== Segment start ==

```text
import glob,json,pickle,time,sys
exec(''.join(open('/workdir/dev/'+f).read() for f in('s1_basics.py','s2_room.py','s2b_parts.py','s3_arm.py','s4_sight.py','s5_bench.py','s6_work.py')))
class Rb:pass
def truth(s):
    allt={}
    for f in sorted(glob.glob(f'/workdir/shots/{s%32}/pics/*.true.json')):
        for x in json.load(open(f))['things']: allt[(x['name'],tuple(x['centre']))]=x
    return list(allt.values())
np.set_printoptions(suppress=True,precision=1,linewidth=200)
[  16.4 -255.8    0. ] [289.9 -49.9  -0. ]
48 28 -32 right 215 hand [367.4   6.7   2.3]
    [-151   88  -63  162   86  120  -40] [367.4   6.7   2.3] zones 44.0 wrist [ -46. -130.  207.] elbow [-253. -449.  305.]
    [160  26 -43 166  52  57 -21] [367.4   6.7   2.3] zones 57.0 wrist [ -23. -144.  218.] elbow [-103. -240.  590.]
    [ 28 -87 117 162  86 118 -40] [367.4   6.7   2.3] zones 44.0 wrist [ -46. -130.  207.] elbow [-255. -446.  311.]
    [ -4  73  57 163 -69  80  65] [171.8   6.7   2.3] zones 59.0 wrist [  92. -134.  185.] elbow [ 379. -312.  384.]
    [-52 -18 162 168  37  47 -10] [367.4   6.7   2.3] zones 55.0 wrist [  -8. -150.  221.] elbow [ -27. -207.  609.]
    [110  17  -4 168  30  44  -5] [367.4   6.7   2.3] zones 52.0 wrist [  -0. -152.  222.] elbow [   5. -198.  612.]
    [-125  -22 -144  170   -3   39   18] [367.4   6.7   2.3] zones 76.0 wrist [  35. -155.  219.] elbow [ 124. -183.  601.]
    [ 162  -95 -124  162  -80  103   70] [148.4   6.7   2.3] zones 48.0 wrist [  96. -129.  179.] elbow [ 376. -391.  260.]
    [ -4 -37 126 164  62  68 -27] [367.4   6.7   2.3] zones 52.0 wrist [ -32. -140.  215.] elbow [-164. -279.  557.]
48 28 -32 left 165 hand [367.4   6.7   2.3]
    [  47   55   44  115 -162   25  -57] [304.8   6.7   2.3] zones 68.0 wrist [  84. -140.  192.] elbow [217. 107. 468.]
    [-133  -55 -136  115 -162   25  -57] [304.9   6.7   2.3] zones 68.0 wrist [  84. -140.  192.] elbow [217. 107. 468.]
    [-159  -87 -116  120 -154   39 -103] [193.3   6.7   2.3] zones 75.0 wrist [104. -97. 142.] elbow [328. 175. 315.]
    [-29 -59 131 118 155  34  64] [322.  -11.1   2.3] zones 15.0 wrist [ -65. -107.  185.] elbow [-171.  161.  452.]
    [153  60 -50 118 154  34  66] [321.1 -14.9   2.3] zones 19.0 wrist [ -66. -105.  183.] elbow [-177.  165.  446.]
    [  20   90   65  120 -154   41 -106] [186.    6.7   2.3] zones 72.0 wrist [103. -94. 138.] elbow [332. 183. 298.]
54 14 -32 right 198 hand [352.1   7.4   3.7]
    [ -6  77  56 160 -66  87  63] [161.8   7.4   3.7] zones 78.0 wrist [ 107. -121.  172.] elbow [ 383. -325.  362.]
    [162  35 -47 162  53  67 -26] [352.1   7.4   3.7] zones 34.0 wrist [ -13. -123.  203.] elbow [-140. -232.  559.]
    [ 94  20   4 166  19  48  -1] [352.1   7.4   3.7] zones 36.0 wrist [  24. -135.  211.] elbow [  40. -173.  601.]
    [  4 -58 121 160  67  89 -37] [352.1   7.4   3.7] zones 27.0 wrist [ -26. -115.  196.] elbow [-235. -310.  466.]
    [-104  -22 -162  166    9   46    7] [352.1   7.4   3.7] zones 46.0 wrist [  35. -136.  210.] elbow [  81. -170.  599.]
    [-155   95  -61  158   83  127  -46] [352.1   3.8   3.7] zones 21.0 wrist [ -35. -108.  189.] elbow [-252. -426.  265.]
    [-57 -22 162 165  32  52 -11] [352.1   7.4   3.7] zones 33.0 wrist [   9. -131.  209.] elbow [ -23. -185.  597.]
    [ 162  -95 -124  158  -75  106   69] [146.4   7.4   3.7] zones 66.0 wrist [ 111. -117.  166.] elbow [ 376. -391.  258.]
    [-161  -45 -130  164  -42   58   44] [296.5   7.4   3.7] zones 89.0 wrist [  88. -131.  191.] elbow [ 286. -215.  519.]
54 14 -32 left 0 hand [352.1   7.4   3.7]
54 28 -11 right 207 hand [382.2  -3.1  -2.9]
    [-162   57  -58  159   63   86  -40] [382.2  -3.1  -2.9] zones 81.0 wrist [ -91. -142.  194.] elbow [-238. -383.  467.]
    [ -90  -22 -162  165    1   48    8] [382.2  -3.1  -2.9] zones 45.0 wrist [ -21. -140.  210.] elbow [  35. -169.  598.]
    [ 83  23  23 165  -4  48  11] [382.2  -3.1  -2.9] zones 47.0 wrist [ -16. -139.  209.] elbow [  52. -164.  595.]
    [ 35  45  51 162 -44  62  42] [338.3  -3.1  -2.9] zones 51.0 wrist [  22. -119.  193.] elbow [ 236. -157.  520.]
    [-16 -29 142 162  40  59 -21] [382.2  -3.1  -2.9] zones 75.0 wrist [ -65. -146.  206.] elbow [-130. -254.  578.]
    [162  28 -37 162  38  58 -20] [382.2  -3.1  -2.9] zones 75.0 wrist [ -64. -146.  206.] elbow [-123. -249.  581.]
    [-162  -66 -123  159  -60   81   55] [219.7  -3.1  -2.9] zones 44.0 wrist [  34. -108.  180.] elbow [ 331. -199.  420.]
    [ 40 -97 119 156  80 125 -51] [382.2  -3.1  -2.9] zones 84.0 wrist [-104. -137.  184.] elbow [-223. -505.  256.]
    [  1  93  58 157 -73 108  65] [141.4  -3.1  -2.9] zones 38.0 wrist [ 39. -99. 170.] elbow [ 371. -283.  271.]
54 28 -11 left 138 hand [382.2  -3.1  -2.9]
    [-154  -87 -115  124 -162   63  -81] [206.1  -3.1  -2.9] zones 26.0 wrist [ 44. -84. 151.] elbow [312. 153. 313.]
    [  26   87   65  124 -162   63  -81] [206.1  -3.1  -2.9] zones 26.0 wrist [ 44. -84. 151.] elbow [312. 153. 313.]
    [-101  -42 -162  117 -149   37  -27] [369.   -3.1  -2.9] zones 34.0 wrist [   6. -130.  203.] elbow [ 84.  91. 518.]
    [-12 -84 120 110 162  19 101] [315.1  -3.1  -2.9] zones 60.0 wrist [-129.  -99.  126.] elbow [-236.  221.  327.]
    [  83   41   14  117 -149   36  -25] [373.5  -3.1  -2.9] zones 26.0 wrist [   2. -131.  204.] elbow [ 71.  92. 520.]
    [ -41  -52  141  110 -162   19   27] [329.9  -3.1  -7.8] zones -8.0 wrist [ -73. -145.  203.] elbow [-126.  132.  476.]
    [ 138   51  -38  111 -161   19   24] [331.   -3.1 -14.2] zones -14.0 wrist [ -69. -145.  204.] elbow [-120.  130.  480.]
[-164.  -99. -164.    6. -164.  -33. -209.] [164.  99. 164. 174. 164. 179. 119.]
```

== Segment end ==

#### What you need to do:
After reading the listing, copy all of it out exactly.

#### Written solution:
```text
import glob,json,pickle,time,sys
exec(''.join(open('/workdir/dev/'+f).read() for f in('s1_basics.py','s2_room.py','s2b_parts.py','s3_arm.py','s4_sight.py','s5_bench.py','s6_work.py')))
class Rb:pass
def truth(s):
    allt={}
    for f in sorted(glob.glob(f'/workdir/shots/{s%32}/pics/*.true.json')):
        for x in json.load(open(f))['things']: allt[(x['name'],tuple(x['centre']))]=x
    return list(allt.values())
np.set_printoptions(suppress=True,precision=1,linewidth=200)
[  16.4 -255.8    0. ] [289.9 -49.9  -0. ]
48 28 -32 right 215 hand [367.4   6.7   2.3]
    [-151   88  -63  162   86  120  -40] [367.4   6.7   2.3] zones 44.0 wrist [ -46. -130.  207.] elbow [-253. -449.  305.]
    [160  26 -43 166  52  57 -21] [367.4   6.7   2.3] zones 57.0 wrist [ -23. -144.  218.] elbow [-103. -240.  590.]
    [ 28 -87 117 162  86 118 -40] [367.4   6.7   2.3] zones 44.0 wrist [ -46. -130.  207.] elbow [-255. -446.  311.]
    [ -4  73  57 163 -69  80  65] [171.8   6.7   2.3] zones 59.0 wrist [  92. -134.  185.] elbow [ 379. -312.  384.]
    [-52 -18 162 168  37  47 -10] [367.4   6.7   2.3] zones 55.0 wrist [  -8. -150.  221.] elbow [ -27. -207.  609.]
    [110  17  -4 168  30  44  -5] [367.4   6.7   2.3] zones 52.0 wrist [  -0. -152.  222.] elbow [   5. -198.  612.]
    [-125  -22 -144  170   -3   39   18] [367.4   6.7   2.3] zones 76.0 wrist [  35. -155.  219.] elbow [ 124. -183.  601.]
    [ 162  -95 -124  162  -80  103   70] [148.4   6.7   2.3] zones 48.0 wrist [  96. -129.  179.] elbow [ 376. -391.  260.]
    [ -4 -37 126 164  62  68 -27] [367.4   6.7   2.3] zones 52.0 wrist [ -32. -140.  215.] elbow [-164. -279.  557.]
48 28 -32 left 165 hand [367.4   6.7   2.3]
    [  47   55   44  115 -162   25  -57] [304.8   6.7   2.3] zones 68.0 wrist [  84. -140.  192.] elbow [217. 107. 468.]
    [-133  -55 -136  115 -162   25  -57] [304.9   6.7   2.3] zones 68.0 wrist [  84. -140.  192.] elbow [217. 107. 468.]
    [-159  -87 -116  120 -154   39 -103] [193.3   6.7   2.3] zones 75.0 wrist [104. -97. 142.] elbow [328. 175. 315.]
    [-29 -59 131 118 155  34  64] [322.  -11.1   2.3] zones 15.0 wrist [ -65. -107.  185.] elbow [-171.  161.  452.]
    [153  60 -50 118 154  34  66] [321.1 -14.9   2.3] zones 19.0 wrist [ -66. -105.  183.] elbow [-177.  165.  446.]
    [  20   90   65  120 -154   41 -106] [186.    6.7   2.3] zones 72.0 wrist [103. -94. 138.] elbow [332. 183. 298.]
54 14 -32 right 198 hand [352.1   7.4   3.7]
    [ -6  77  56 160 -66  87  63] [161.8   7.4   3.7] zones 78.0 wrist [ 107. -121.  172.] elbow [ 383. -325.  362.]
    [162  35 -47 162  53  67 -26] [352.1   7.4   3.7] zones 34.0 wrist [ -13. -123.  203.] elbow [-140. -232.  559.]
    [ 94  20   4 166  19  48  -1] [352.1   7.4   3.7] zones 36.0 wrist [  24. -135.  211.] elbow [  40. -173.  601.]
    [  4 -58 121 160  67  89 -37] [352.1   7.4   3.7] zones 27.0 wrist [ -26. -115.  196.] elbow [-235. -310.  466.]
    [-104  -22 -162  166    9   46    7] [352.1   7.4   3.7] zones 46.0 wrist [  35. -136.  210.] elbow [  81. -170.  599.]
    [-155   95  -61  158   83  127  -46] [352.1   3.8   3.7] zones 21.0 wrist [ -35. -108.  189.] elbow [-252. -426.  265.]
    [-57 -22 162 165  32  52 -11] [352.1   7.4   3.7] zones 33.0 wrist [   9. -131.  209.] elbow [ -23. -185.  597.]
    [ 162  -95 -124  158  -75  106   69] [146.4   7.4   3.7] zones 66.0 wrist [ 111. -117.  166.] elbow [ 376. -391.  258.]
    [-161  -45 -130  164  -42   58   44] [296.5   7.4   3.7] zones 89.0 wrist [  88. -131.  191.] elbow [ 286. -215.  519.]
54 14 -32 left 0 hand [352.1   7.4   3.7]
54 28 -11 right 207 hand [382.2  -3.1  -2.9]
    [-162   57  -58  159   63   86  -40] [382.2  -3.1  -2.9] zones 81.0 wrist [ -91. -142.  194.] elbow [-238. -383.  467.]
    [ -90  -22 -162  165    1   48    8] [382.2  -3.1  -2.9] zones 45.0 wrist [ -21. -140.  210.] elbow [  35. -169.  598.]
    [ 83  23  23 165  -4  48  11] [382.2  -3.1  -2.9] zones 47.0 wrist [ -16. -139.  209.] elbow [  52. -164.  595.]
    [ 35  45  51 162 -44  62  42] [338.3  -3.1  -2.9] zones 51.0 wrist [  22. -119.  193.] elbow [ 236. -157.  520.]
    [-16 -29 142 162  40  59 -21] [382.2  -3.1  -2.9] zones 75.0 wrist [ -65. -146.  206.] elbow [-130. -254.  578.]
    [162  28 -37 162  38  58 -20] [382.2  -3.1  -2.9] zones 75.0 wrist [ -64. -146.  206.] elbow [-123. -249.  581.]
    [-162  -66 -123  159  -60   81   55] [219.7  -3.1  -2.9] zones 44.0 wrist [  34. -108.  180.] elbow [ 331. -199.  420.]
    [ 40 -97 119 156  80 125 -51] [382.2  -3.1  -2.9] zones 84.0 wrist [-104. -137.  184.] elbow [-223. -505.  256.]
    [  1  93  58 157 -73 108  65] [141.4  -3.1  -2.9] zones 38.0 wrist [ 39. -99. 170.] elbow [ 371. -283.  271.]
54 28 -11 left 138 hand [382.2  -3.1  -2.9]
    [-154  -87 -115  124 -162   63  -81] [206.1  -3.1  -2.9] zones 26.0 wrist [ 44. -84. 151.] elbow [312. 153. 313.]
    [  26   87   65  124 -162   63  -81] [206.1  -3.1  -2.9] zones 26.0 wrist [ 44. -84. 151.] elbow [312. 153. 313.]
    [-101  -42 -162  117 -149   37  -27] [369.   -3.1  -2.9] zones 34.0 wrist [   6. -130.  203.] elbow [ 84.  91. 518.]
    [-12 -84 120 110 162  19 101] [315.1  -3.1  -2.9] zones 60.0 wrist [-129.  -99.  126.] elbow [-236.  221.  327.]
    [  83   41   14  117 -149   36  -25] [373.5  -3.1  -2.9] zones 26.0 wrist [   2. -131.  204.] elbow [ 71.  92. 520.]
    [ -41  -52  141  110 -162   19   27] [329.9  -3.1  -7.8] zones -8.0 wrist [ -73. -145.  203.] elbow [-126.  132.  476.]
    [ 138   51  -38  111 -161   19   24] [331.   -3.1 -14.2] zones -14.0 wrist [ -69. -145.  204.] elbow [-120.  130.  480.]
[-164.  -99. -164.    6. -164.  -33. -209.] [164.  99. 164. 174. 164. 179. 119.]
```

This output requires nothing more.